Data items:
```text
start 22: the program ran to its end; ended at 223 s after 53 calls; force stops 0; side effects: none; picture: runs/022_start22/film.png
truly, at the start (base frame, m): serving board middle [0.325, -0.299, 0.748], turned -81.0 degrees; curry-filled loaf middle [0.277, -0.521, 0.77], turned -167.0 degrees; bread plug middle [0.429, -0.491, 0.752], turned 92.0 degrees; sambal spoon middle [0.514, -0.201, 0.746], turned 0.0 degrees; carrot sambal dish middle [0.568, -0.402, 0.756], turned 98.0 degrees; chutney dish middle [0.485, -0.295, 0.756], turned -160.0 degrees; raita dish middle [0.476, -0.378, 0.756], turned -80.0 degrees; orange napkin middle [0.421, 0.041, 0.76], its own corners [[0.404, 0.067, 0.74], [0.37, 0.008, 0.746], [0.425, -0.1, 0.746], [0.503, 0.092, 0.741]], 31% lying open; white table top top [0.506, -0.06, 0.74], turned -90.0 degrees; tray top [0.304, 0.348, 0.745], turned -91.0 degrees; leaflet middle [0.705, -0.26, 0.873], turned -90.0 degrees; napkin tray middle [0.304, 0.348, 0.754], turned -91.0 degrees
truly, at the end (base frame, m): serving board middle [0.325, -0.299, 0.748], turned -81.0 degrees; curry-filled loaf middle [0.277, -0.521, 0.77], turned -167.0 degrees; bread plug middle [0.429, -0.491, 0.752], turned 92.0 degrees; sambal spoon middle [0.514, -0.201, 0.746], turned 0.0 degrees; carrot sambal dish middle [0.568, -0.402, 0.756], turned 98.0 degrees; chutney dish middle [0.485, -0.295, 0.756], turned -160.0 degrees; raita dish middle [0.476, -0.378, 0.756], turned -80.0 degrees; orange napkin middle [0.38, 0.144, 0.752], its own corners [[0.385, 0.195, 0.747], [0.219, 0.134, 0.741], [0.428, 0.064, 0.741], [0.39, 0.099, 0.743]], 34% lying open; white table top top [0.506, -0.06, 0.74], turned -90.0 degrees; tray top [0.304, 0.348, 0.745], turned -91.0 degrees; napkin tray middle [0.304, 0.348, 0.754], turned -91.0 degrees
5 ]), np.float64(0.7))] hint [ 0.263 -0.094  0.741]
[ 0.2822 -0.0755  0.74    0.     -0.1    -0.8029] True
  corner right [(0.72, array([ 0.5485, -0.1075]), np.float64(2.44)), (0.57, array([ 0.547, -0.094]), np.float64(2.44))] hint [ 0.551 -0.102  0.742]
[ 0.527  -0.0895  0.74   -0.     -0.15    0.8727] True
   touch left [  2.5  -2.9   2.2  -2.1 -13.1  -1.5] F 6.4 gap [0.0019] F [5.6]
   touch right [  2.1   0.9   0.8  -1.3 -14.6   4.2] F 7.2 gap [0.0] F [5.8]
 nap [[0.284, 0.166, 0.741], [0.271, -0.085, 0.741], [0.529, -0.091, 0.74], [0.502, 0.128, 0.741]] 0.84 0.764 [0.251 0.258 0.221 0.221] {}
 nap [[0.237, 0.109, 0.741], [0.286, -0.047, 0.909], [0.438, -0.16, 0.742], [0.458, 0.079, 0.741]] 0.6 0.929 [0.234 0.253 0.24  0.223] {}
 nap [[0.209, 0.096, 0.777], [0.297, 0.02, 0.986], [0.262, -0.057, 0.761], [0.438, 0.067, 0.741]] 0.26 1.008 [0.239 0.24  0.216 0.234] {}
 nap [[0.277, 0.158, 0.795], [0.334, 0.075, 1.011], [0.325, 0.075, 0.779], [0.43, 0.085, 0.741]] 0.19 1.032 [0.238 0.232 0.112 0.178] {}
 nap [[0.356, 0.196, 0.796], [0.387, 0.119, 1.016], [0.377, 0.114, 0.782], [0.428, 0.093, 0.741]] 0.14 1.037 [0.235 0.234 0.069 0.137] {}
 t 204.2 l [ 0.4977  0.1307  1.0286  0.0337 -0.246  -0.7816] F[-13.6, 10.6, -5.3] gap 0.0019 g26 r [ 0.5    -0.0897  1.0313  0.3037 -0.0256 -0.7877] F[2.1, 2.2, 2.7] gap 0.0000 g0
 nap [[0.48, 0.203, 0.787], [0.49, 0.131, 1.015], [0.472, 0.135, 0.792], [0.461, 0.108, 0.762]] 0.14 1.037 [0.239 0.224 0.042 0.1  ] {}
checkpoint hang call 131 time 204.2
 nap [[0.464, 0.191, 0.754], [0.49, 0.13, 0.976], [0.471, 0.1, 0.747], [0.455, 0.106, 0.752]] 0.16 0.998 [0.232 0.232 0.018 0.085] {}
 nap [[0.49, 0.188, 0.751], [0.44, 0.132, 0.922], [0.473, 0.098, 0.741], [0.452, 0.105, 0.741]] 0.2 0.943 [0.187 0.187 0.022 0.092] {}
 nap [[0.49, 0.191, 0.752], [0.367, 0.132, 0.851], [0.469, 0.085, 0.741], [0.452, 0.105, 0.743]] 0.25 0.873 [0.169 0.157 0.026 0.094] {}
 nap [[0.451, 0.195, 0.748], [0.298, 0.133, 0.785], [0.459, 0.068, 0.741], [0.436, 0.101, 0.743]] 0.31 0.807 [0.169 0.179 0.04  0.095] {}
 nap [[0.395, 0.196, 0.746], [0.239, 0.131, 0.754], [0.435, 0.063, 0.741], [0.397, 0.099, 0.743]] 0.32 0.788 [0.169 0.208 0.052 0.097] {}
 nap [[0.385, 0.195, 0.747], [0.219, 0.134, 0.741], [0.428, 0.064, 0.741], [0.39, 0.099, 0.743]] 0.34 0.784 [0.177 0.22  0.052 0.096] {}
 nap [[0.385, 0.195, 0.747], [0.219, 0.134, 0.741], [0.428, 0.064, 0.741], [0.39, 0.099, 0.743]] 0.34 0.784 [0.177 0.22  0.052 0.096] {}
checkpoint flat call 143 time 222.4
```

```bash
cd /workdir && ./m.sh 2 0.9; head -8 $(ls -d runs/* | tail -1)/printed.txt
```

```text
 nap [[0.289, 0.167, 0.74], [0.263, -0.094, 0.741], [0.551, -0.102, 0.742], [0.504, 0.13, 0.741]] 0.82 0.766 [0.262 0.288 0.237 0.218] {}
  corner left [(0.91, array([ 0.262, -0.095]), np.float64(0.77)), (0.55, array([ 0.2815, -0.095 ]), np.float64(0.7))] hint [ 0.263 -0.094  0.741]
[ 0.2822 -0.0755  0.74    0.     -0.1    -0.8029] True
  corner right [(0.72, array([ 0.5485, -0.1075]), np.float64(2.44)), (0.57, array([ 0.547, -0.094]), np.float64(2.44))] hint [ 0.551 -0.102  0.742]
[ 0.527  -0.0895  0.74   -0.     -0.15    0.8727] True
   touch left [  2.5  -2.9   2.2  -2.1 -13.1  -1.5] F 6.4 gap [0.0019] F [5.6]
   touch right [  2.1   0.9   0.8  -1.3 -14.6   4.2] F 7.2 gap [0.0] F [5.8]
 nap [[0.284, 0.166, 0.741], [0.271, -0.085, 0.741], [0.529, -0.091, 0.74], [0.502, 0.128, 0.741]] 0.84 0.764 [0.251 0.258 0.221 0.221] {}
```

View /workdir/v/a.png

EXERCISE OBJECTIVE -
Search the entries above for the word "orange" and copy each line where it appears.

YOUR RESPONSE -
truly, at the start (base frame, m): serving board middle [0.325, -0.299, 0.748], turned -81.0 degrees; curry-filled loaf middle [0.277, -0.521, 0.77], turned -167.0 degrees; bread plug middle [0.429, -0.491, 0.752], turned 92.0 degrees; sambal spoon middle [0.514, -0.201, 0.746], turned 0.0 degrees; carrot sambal dish middle [0.568, -0.402, 0.756], turned 98.0 degrees; chutney dish middle [0.485, -0.295, 0.756], turned -160.0 degrees; raita dish middle [0.476, -0.378, 0.756], turned -80.0 degrees; orange napkin middle [0.421, 0.041, 0.76], its own corners [[0.404, 0.067, 0.74], [0.37, 0.008, 0.746], [0.425, -0.1, 0.746], [0.503, 0.092, 0.741]], 31% lying open; white table top top [0.506, -0.06, 0.74], turned -90.0 degrees; tray top [0.304, 0.348, 0.745], turned -91.0 degrees; leaflet middle [0.705, -0.26, 0.873], turned -90.0 degrees; napkin tray middle [0.304, 0.348, 0.754], turned -91.0 degrees
truly, at the end (base frame, m): serving board middle [0.325, -0.299, 0.748], turned -81.0 degrees; curry-filled loaf middle [0.277, -0.521, 0.77], turned -167.0 degrees; bread plug middle [0.429, -0.491, 0.752], turned 92.0 degrees; sambal spoon middle [0.514, -0.201, 0.746], turned 0.0 degrees; carrot sambal dish middle [0.568, -0.402, 0.756], turned 98.0 degrees; chutney dish middle [0.485, -0.295, 0.756], turned -160.0 degrees; raita dish middle [0.476, -0.378, 0.756], turned -80.0 degrees; orange napkin middle [0.38, 0.144, 0.752], its own corners [[0.385, 0.195, 0.747], [0.219, 0.134, 0.741], [0.428, 0.064, 0.741], [0.39, 0.099, 0.743]], 34% lying open; white table top top [0.506, -0.06, 0.74], turned -90.0 degrees; tray top [0.304, 0.348, 0.745], turned -91.0 degrees; napkin tray middle [0.304, 0.348, 0.754], turned -91.0 degrees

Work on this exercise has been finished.